Artificial Intelligence (AI) is reshaping the way the biopharma industry functions, transforming how drugs are discovered, developed, manufactured and delivered. From shrinking drug discovery timelines to optimising biomanufacturing processes and making supply chains more transparent and resilient, AI has shown promise in closing the translational gap from bench to clinic. Its transformative impact across the biopharma value chain has witnessed steady growth, driven by advances in machine learning algorithms, computational power and the availability of large datasets. Newer AI platforms are extensively working towards eliminating the gaps in data-driven drug development, clinical trials, bioprocessing and supply chain to make it an integral part of the biopharma value chain. Everest Group is a global research firm guiding business leaders with tailored strategies for operational and financial success through expert insights in technology, business processes and engineering. Its advanced SciTech service line (AST) provides actionable research on cutting-edge science and technology innovations, focusing on R&D trends, innovation processes, toolkits and critical future drivers.

 

Drug discovery and development is notoriously complex and daunting, characterised by long timelines, exorbitant costs and high attrition rates. While the most apparent impacts on cost reduction and compressing timelines remain the most significant advantages, its use in accurate disease modelling, novel target discovery and de novo drug design to design drugs with desired drug-like properties is garnering traction. The following figure depicts the evolving role of AI in biopharma applications.

 

 

AI for Enhanced Workflow Efficiencies

With its advanced learning models to analyse large amounts of complex and disparate data in crunched timelines, AI makes its mark in drug discovery, disease modelling, target discovery and precision medicine. Large pharma and biopharma companies are establishing themselves as pioneers in using AI in drug discovery, either with internal programmes or collaborating with AI-driven drug discovery platform developers to identify novel targets and hit-to-lead identification. Recent examples include Healx, which will use its AI-based drug discovery technology to analyse proprietary Sanofi compound data and identify potential rare disease targets. At the same time, integrating AI with in vitro disease models like organ on chips and organoids can bring out nuances and guide precision medicine strategies.

 

AI has been heavily exploited for its role in improving understanding of PPIs, protein-ligand interactions and protein folding. In 2024, Google DeepMind’s latest launch, AlphaFold3, has further expanded the scope of AI to predict protein folding and interactions accurately. It is now an open-source model that is being used by thousands of scientists globally.

 

The use of multimodal AI is becoming increasingly crucial across the pharmaceutical value chain. It provides unprecedented insights into hidden linkages in pathways and helps understand disease progression that human eyes might miss. The integration of diverse datasets (omics, imaging, clinical outcomes) reveals deep connections and helps understand from a more holistic perspective. Sophia Genetics and Astra Zeneca have recently collaborated to use Multimodal AI for precision oncology (lung cancer patient stratification).

 

AI is also useful for designing synthetic pathways that minimise the number of steps and chemicals required and increase yields. Elsevier and Iktos recently collaborated to use AI-driven synthetic chemistry automation to accelerate the Design-Make-Test cycle in drug discovery.

 

While most solutions address specific aspects such as virtual screening or lead optimisation, companies are also developing integrated solutions that can be used across the drug discovery and development continuum. One such solution is Merck’s Addison software, launched in December 2023. It is the first AI solution to integrate discovery and synthesis in a single platform. It uses generative AI to identify the most suitable drug-like candidates from a vast chemical space of 60 billion options and to provide an optimal synthesis route.

 

De novo synthesis is one of the most exciting frontiers of AI, and generative AI models are being used to design both small molecules and biologics, with the latter being at a more nascent stage.
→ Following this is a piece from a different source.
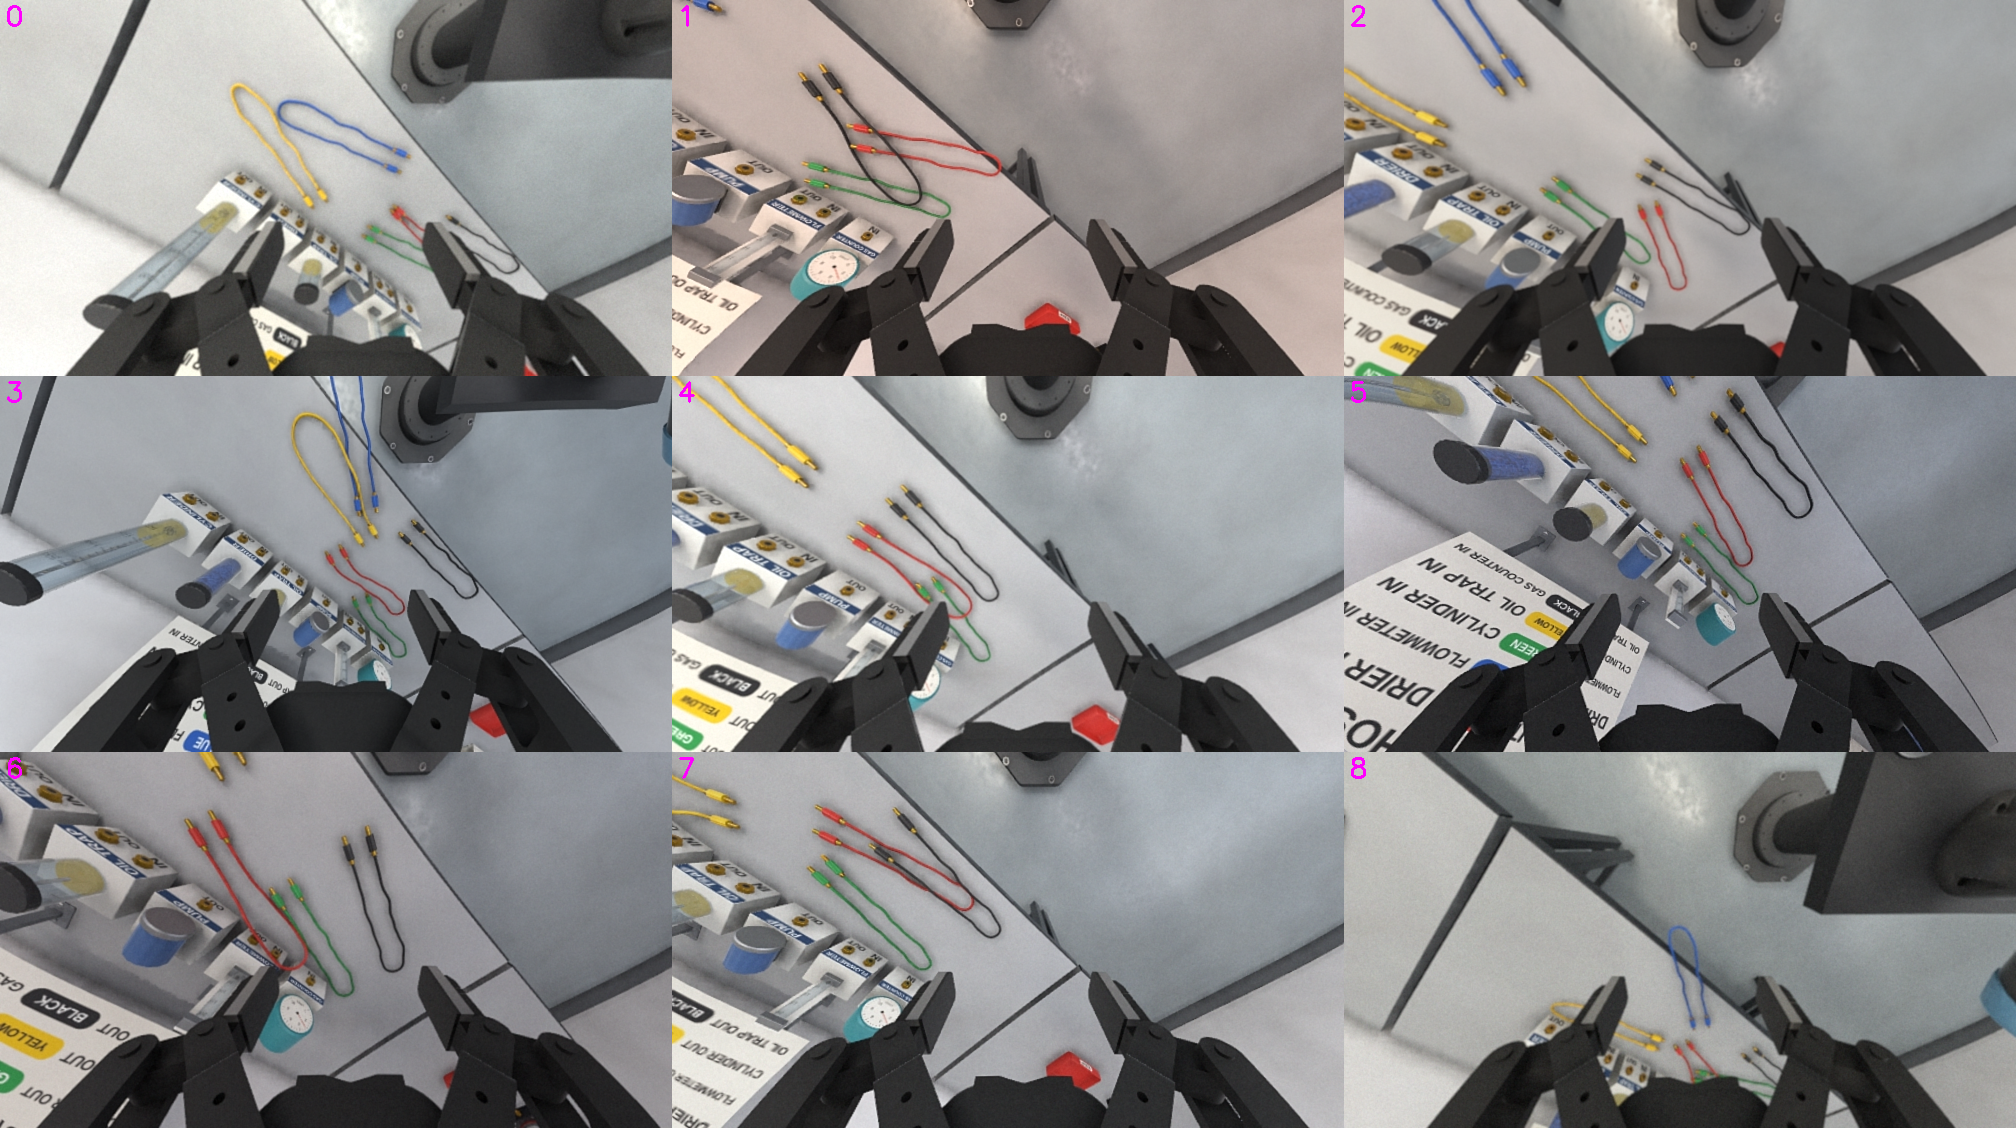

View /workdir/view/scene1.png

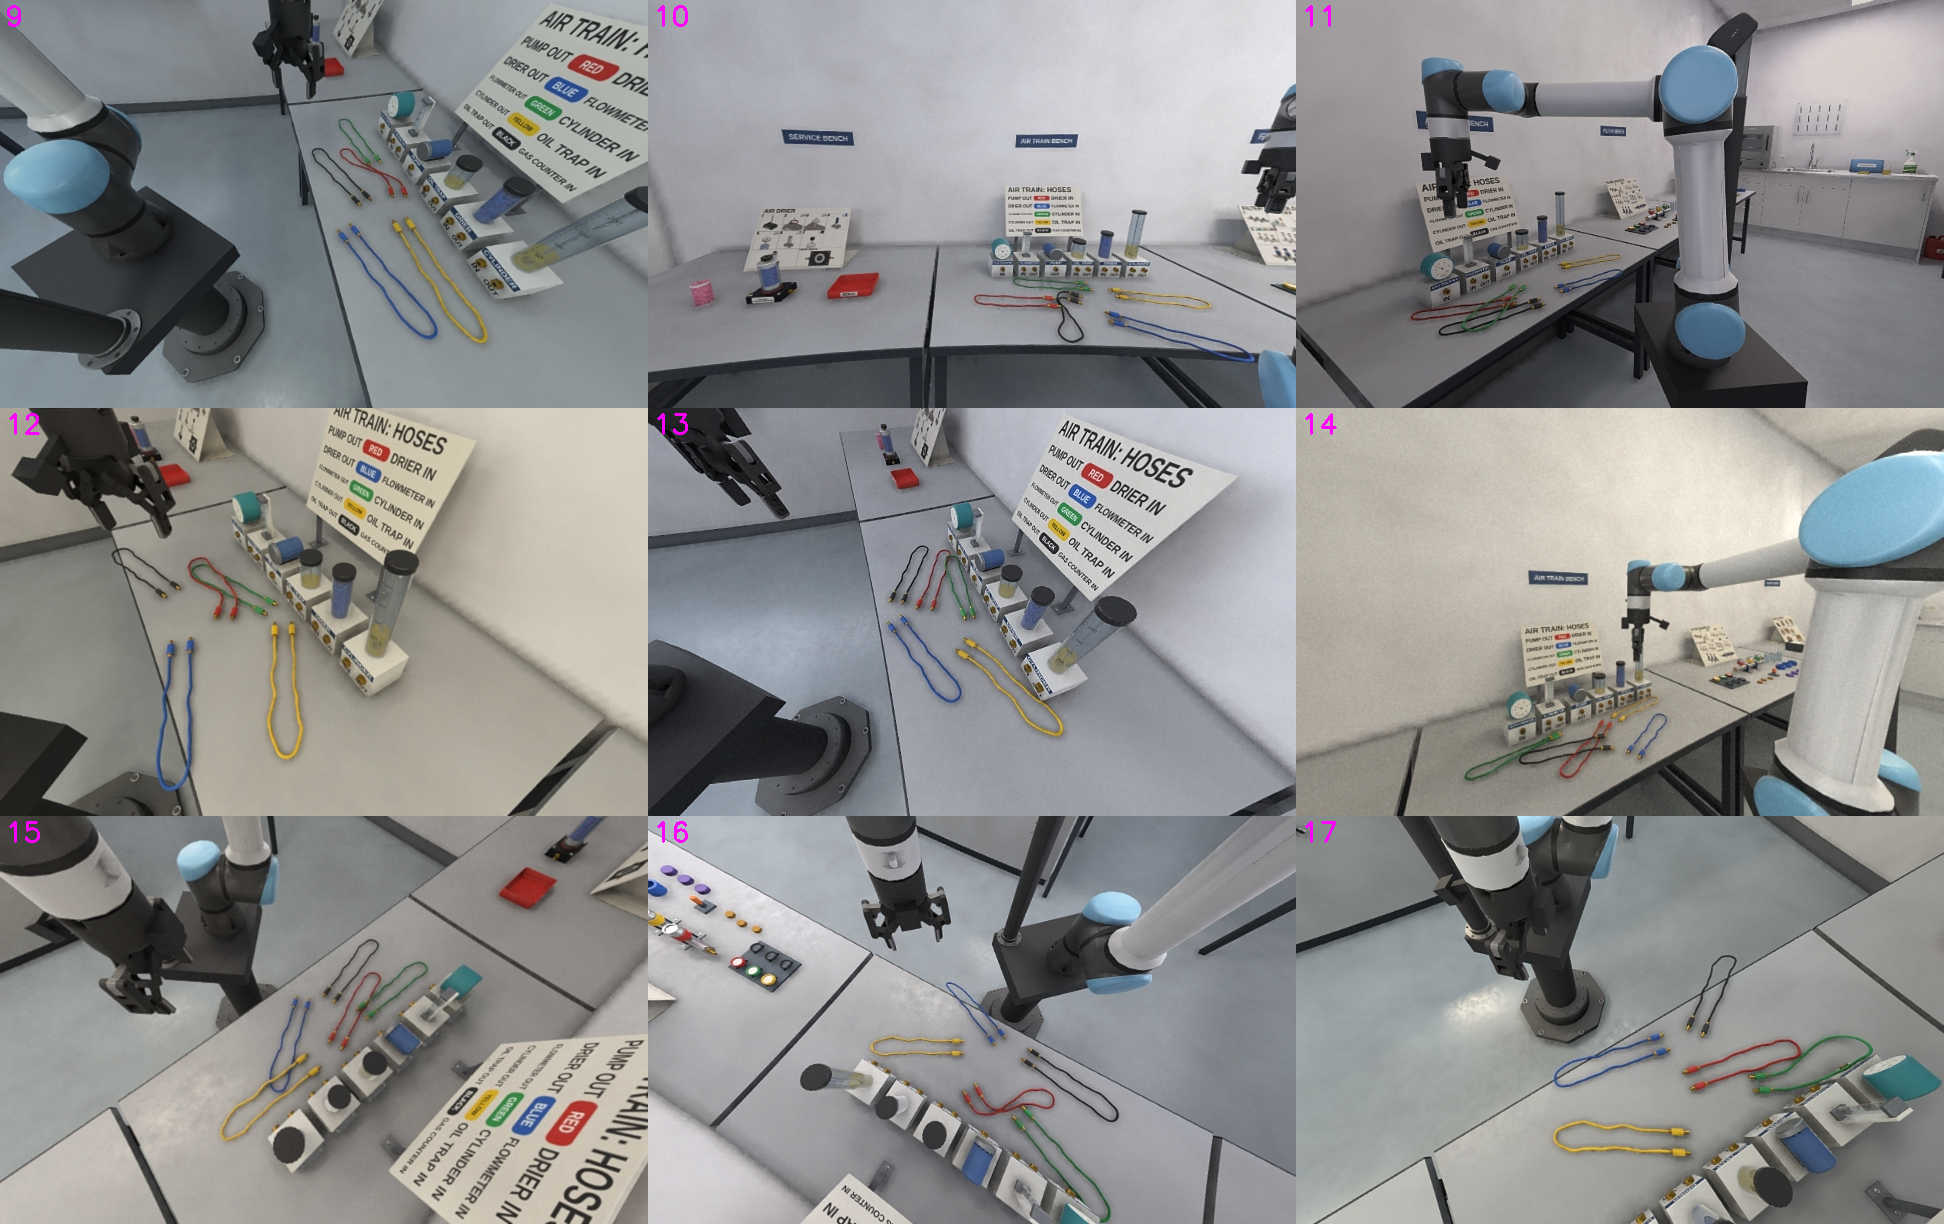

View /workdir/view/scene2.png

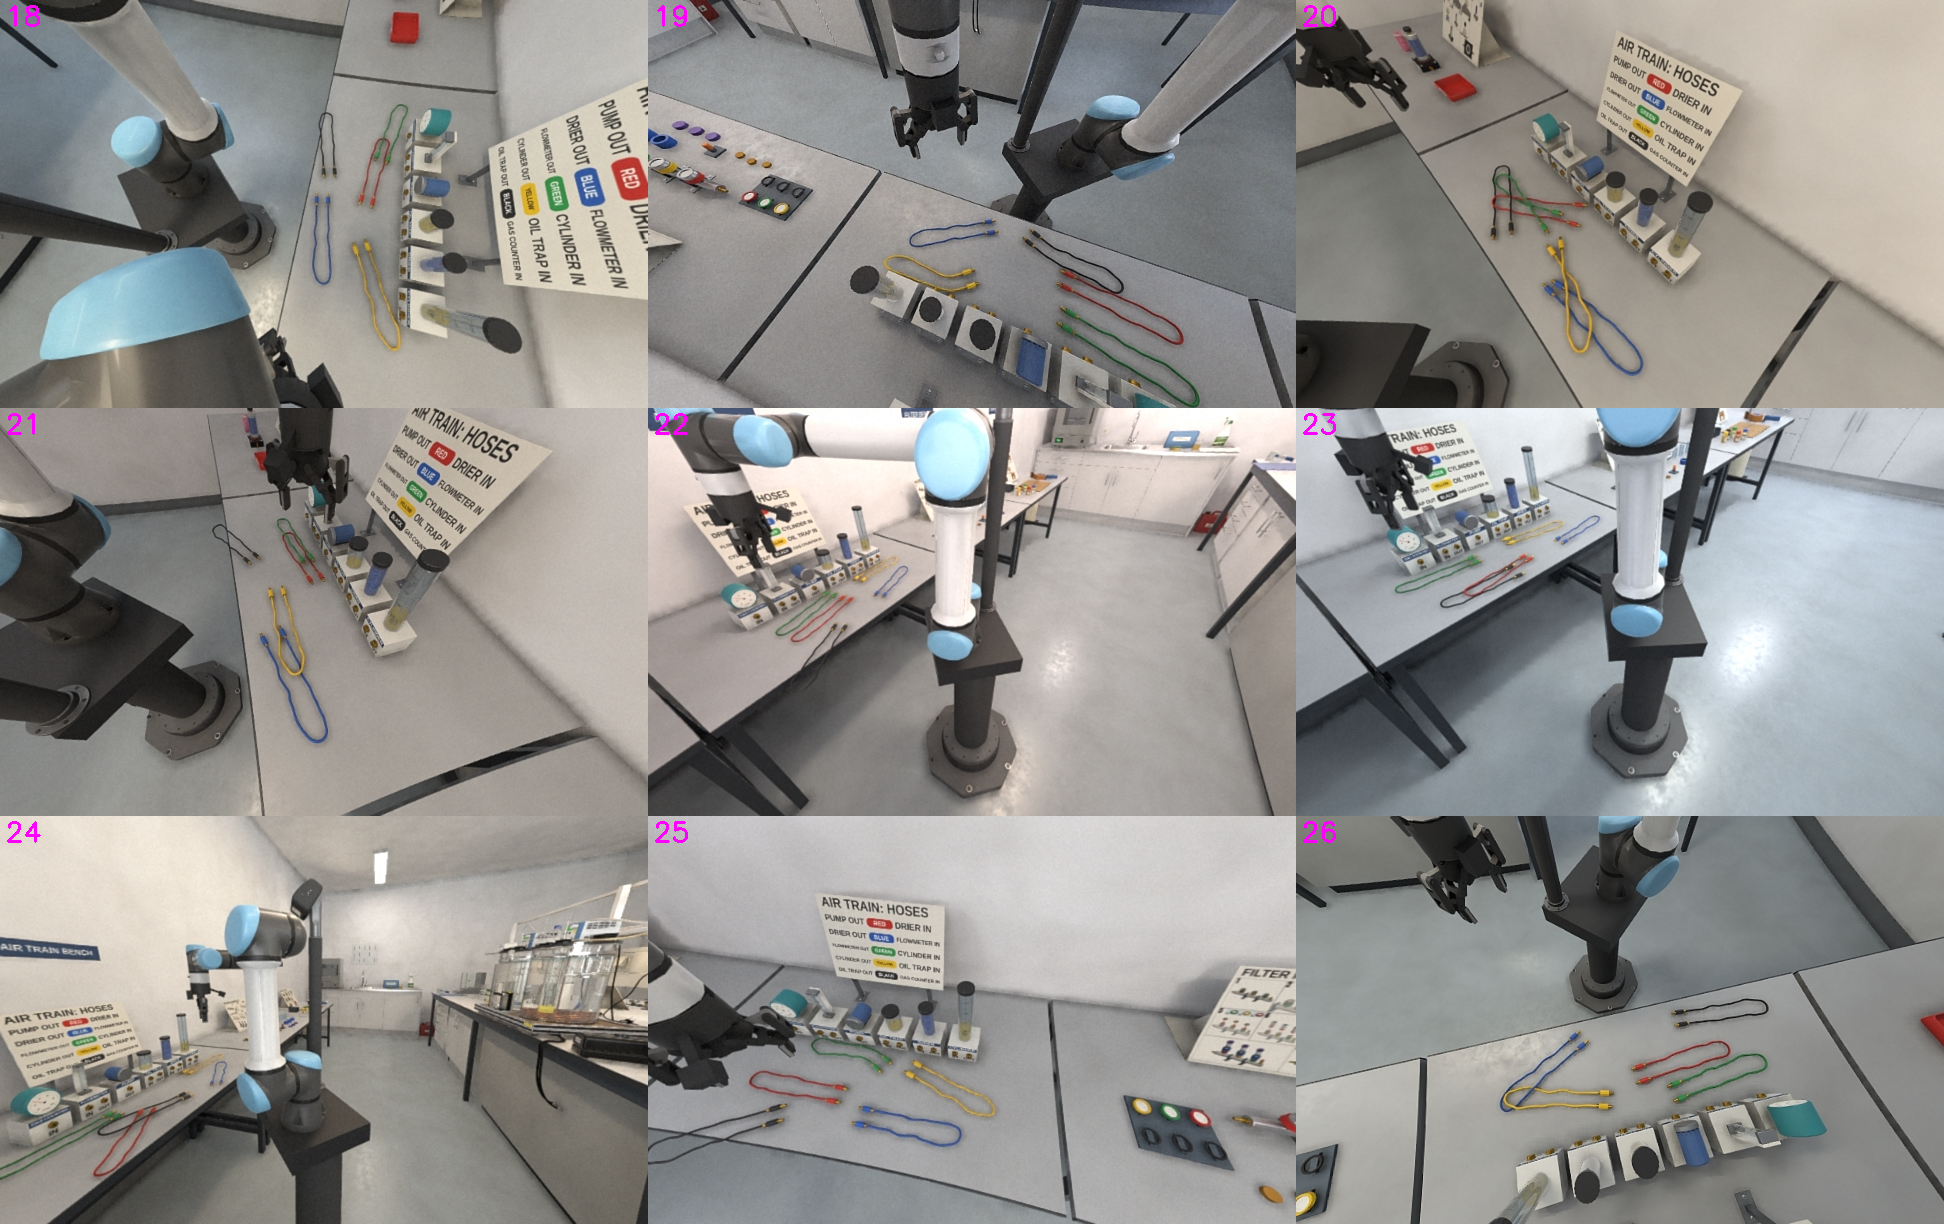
The use of GAN (generative adversarial networks) in Generative AI in drug discovery workflows is expected to grow steadily and be most impactful, though developments are still nascent. Qure.ai, Niramai Health, Owkin and InSilico Medicine are some companies advancing GenAI to create large quantities of synthetic data for de novo drug design, novel drug target discovery, design precision clinical trials and prediction of drug responses, which will have a radical impact. InSilico Medicine is one of the pioneers in this space, developing one of the world’s first GenAI-developed drugs for Idiopathic Pulmonary Fibrosis that entered Phase 2 trials in 2023.

 

Broadening Scope of AI Across Modalities

While AI is broadly adopted and used for small molecule discovery and design, its application in the design of vaccines, biologics and advanced therapeutic modalities is progressing considerably. Sanofi and other companies have used generative AI to accelerate the design of new mRNA vaccines and to optimise their delivery and formulation. Leveraging AI in vaccine design and development is also promising, as it can accelerate immunogen design and antigen selection as well as predict immune responses. Sanofi, Moderna, GSK and several other biopharma companies have adopted AI to accelerate mRNA vaccine design and are partnering with AI platform companies to streamline their discovery efforts.

 

Evolving role of LLMs

The integration of Large Language Models (LLMs) into drug discovery and development is unlocking new possibilities across the entire value chain. LLMs represent a significant opportunity for companies that goes beyond discovery. AI-powered LLMs can analyse vast amounts of unstructured data and fine hidden patterns from large datasets for data integration and triangulation, providing predictive insights.

 

These platforms have also been democratised, opening up opportunities for pharmaceutical companies to develop innovative solutions, improve drug discovery, clinical operations, commercialisation, clinical trials and, finally, therapeutic outcomes. Insilico Medicine is using Microsoft’s BioGPT, a LLM model, to predict dual-purpose targets, while ConcertAI and NIH’s National Library of Medicine (NLM) are deploying a platform called TrialGPT for rapid patient selection and recruitment in clinical trials. Moderna has also collaborated with OpenAI to utilise its ChatGPT platform to accelerate mRNA vaccine development. Google’s recent launch of the drug discovery-specific LLM platform, TxLLM, is a refined version of MedPALM2, which can predict interaction and screen compounds and is expected to gain traction. The following figure represents the role of AI in drug discovery and development.

 

Expanding Role of AI Beyond Drug Discovery and Development

AI is revamping the pharma manufacturing and innovation process with its ability to enhance efficiency, drive precision and reduce time across the drug development and manufacturing lifecycle. Its applications include such options as:

 

Process Optimisation and Control. AI algorithms can analyse complex datasets to optimise manufacturing processes, ensuring consistent product quality and reducing production costs. LLM and GenAI models can help accurately predict process parameters, enabling real-time adjustments, minimising variability and optimising production processes. AI-driven advanced process control (APC) systems are being explored to dynamically manage pharma manufacturing to ensure product consistency and achieve desired outputs.

 

Predictive Maintenance and Quality Control. One of the key advantages of AI implementation in pharma manufacturing is predictive maintenance, which helps anticipate risks and plan to overcome potential pitfalls. AI-integrated sensors can prevent unexpected downtime and extend equipment lifespan. AI models can accurately detect anomalies and deviations in real time and identify patterns that can lead to potential quality issues, allowing for immediate corrective actions. This is a boon for an industry governed by stringent regulatory standards. AI-driven digital twins enable companies to predict how changes in process parameters affect product quality and yield, facilitating continuous improvement and innovation.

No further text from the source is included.